Tharoor at the Kolkata launch of  'Pride, Prejudice And Punditry'

Tharoor at the Kolkata launch of 'Pride, Prejudice And Punditry'

Amit Datta

What’s the nicest thing someone said about this book?

Modesty forbids my quoting the more generous reviewers! But for the first time in 65 years, my mother held Pride, Prejudice And Punditry in her hands and said she was proud of me. That was worth more than all the rest.

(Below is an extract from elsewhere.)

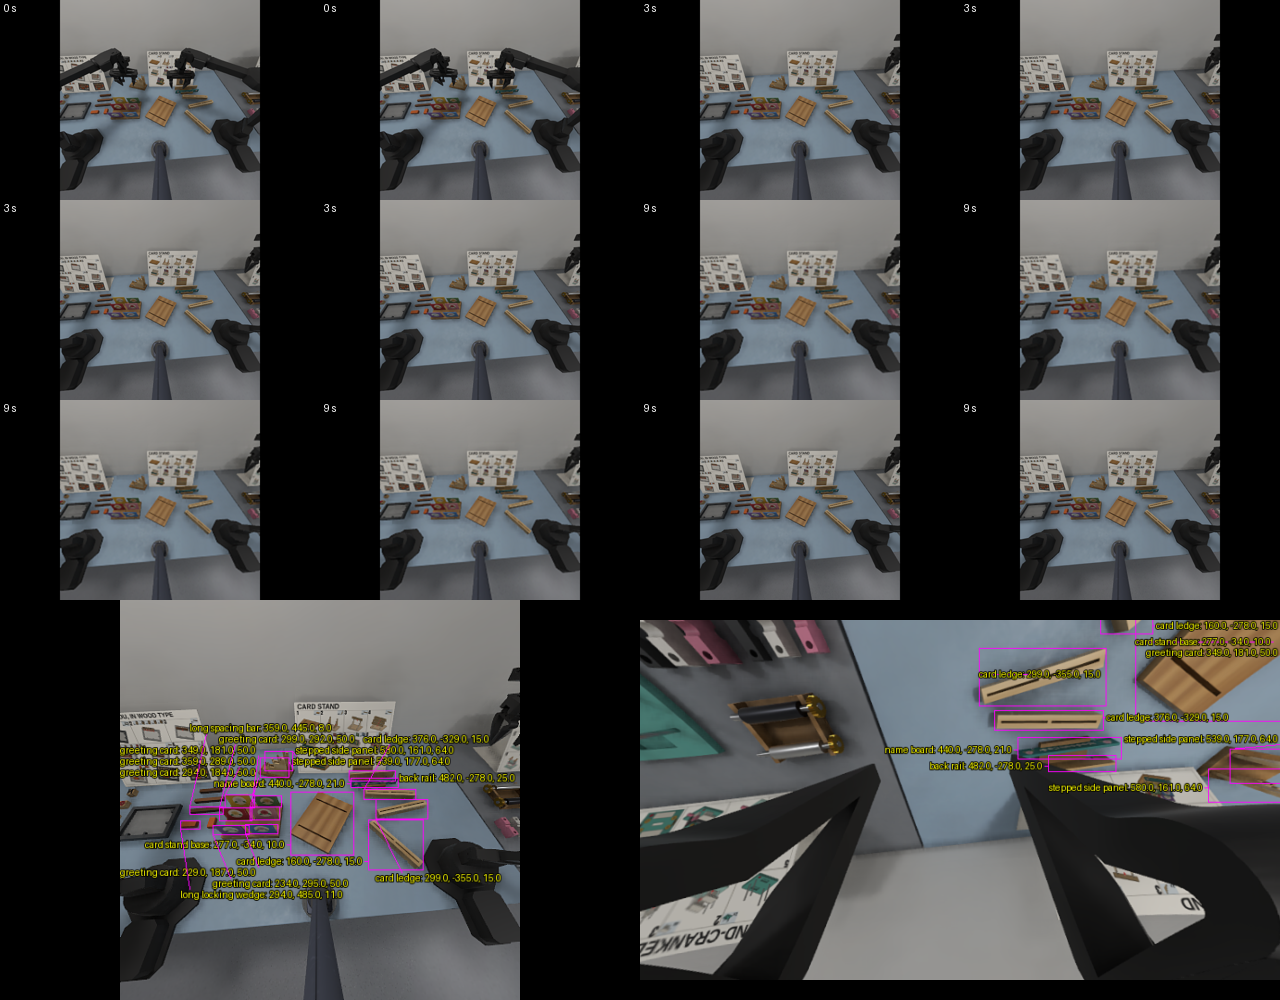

Your standout read of 2021?

Probably Salman Rushdie’s Quichotte, though I read it nearly two years late. It should have been the standout read of 2019, but I didn’t get to it till this year.

Penguin Books India

A book you didn’t finish or get to, even in 2021…

Vikram Sampath’s two volumes on Savarkar are on my desk, I have leafed through them briefly but their length is intimidating for a busy politician to embark on the full read they deserve.

What did Santa Claus bring you in 2021?

Two granddaughters, born during Covid, whom I am finally able to hold and to hug over Christmas and New Year’s in the US, where they are.

If 2021 was a book, it’d be called?

The closest would be “The Year of Magical Thinking”, which is the title of a Joan Didion book on something quite unrelated. But there was a lot of magical thinking going on in 2021 about Covid, economic revival and the restoration of normal life, which all seem to have been knocked silly by the emergence of Omicron.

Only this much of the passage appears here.